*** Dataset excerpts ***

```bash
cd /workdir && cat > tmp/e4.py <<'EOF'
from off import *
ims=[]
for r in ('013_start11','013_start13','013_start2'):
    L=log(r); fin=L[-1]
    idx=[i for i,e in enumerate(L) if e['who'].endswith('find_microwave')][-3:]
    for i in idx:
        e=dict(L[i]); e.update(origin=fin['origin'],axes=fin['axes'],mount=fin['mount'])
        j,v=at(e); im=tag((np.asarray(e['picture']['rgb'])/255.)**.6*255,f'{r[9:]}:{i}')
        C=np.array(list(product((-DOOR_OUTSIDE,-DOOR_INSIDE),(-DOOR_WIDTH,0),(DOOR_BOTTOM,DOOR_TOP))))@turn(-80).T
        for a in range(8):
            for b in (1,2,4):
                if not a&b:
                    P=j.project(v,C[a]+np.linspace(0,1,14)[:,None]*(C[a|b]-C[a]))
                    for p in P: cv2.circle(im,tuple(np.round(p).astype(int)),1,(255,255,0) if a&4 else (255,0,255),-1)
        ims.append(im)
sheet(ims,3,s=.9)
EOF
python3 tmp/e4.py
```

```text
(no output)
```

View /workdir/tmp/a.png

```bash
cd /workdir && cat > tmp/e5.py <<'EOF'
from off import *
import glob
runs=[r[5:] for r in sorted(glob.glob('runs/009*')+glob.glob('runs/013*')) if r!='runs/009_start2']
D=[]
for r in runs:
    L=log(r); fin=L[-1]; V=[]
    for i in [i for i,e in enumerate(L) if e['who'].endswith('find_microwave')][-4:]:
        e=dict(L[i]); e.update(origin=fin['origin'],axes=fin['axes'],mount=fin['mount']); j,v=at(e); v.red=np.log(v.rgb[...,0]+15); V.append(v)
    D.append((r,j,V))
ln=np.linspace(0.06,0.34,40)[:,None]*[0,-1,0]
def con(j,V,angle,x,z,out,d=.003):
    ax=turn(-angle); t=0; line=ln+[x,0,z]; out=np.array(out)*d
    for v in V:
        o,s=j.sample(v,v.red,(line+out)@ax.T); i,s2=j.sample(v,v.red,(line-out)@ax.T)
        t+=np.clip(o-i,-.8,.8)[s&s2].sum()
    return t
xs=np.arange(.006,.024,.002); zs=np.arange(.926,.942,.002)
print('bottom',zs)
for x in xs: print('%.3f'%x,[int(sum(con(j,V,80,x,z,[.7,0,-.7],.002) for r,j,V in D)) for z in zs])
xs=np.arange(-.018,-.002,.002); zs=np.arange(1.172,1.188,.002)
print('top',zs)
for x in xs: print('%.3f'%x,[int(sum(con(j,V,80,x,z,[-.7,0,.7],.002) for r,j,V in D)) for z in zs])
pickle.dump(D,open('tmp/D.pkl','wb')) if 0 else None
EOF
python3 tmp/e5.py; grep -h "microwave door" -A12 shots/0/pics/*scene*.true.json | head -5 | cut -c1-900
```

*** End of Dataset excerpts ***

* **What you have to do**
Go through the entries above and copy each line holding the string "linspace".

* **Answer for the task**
                    P=j.project(v,C[a]+np.linspace(0,1,14)[:,None]*(C[a|b]-C[a]))
ln=np.linspace(0.06,0.34,40)[:,None]*[0,-1,0]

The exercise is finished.